Au final, j’en retiendrais quatre. D’abord, deux création francophone, Dominion, justement pour l’émulation de Dune ou des Heroes of the Galaxy. Medieval Mayhem, parce que les actions sont un régal à lire, et là aussi il émule parfaitement un genre, qui plus est assez inédit en JdR. Saga of the Icelanders m’intéresse beaucoup parce qu’il montre l’énorme potentiel des jeux pbta pour traiter un cadre historique : la manière dont il permettent de se plonger dans un contexte complexe sans rien savoir.
Mais peut être que mon préféré au final, c’est Action Movie World. C’est absolument personnel : j’adore les films 80s et jouer pour déconner. Il m’apporte les deux.
3. Dans un article précédent, du Fix, je faisais le rapprochement entre tes « vagues » de jeux et la vente des packs de lait voire de rouleaux de PQ. Ça ne t’avait pas trop plu, je me trompe ?
C’est de bonne guerre. Même si je trouve ça injuste. 500NDG est une asso, une petite structure. Chaque jeu ou presque est un miracle avec de tous petits tirages. Simplement, il y a beaucoup à faire pour rattraper notre retard en France sur le « système » Apo qui est là-bas, au moins aussi important que Fate, voire plus. Et comme on a déjà en amont beaucoup de travail sur les jeux, pour nous, ça fait totalement sens de virer les « goodies » et de ne proposer que des jeux. On a bien assez de matière pour ça.
4. Dans cette « vague », on trouve donc aussi bien des traductions que des créations originales (comme Medieval Mayhem) mélangées. C’est pour légitimer ces dernières ou bien pour les cacher au milieu car elles sont pas terribles, terribles ?
Pour inclure un jeu, il y a deux conditions : soit il est demandé par les rôlistes, soit je (on) le trouve de qualité, dans le sens où il apporte quelque chose. Les deux ne coïncident pas toujours. Dominion et Medieval Mayhem sont deux bombes. Si leurs auteurs avaient été américains… les joueurs français attendraient la traduction !
C’est le rôle d’un éditeur de « pousser » ses jeux. Donc c’est pour cela qu’on les inclut au milieu de ce que la demande attend déjà. Mais c’est pas simple, c’est sûr.

5. On trouve aussi dans la « vague » des jeux en version longue dont les versions courtes ont déjà été financées par les soutiens de La Caravelle.
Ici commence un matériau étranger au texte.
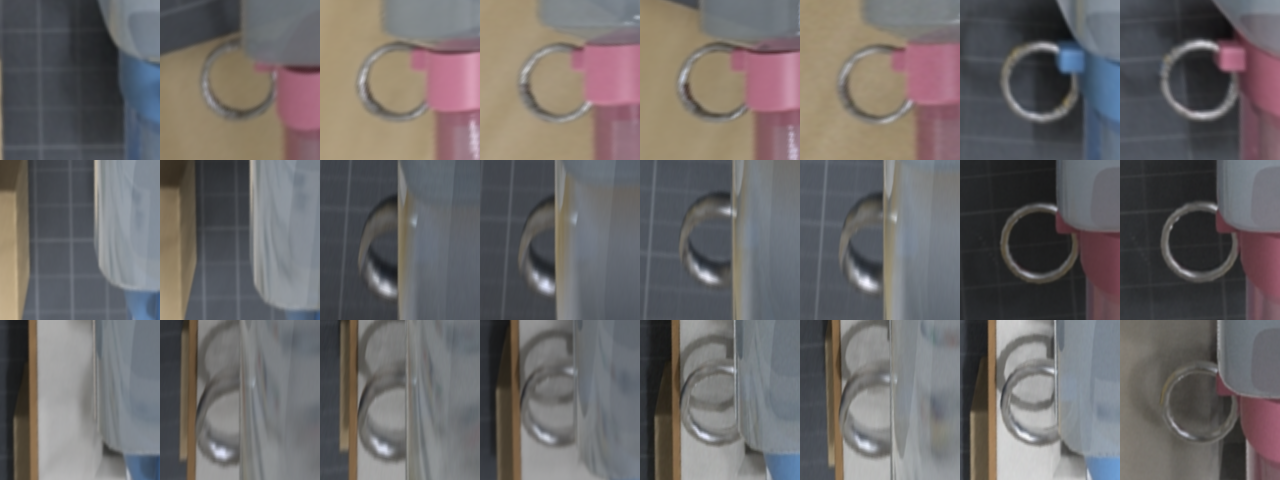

En les sollicitant à nouveau pour la version longue, tu ne crains pas de tirer un peu sur la corde d’un public restreint ?

C’est le genre de remarque un peu surréaliste, si tu me permets. D’abord, parce qu’on fait l’effort de proposer des versions jouables et gratuites pour ceux qui ne veulent ou ne peuvent pas, pledger. C’est quand même pas rien et ça s’inscrit dans une politique de libération des contenus par 500NDG (DW, Fate, etc…)
Ensuite, la Caravelle, c’est 22 (!) jeux par an. Les jeux passés par la Caravelle qui sont sur la campagne sont au nombre de 3, sur 9 jeux !
Et puis surtout les version redux de la caravelle, c’est une trentaine de pages en pdf. La version finale, c’est plus d’une centaine, illustrée et maquettée, et en papier. Ça n’a rien a voir.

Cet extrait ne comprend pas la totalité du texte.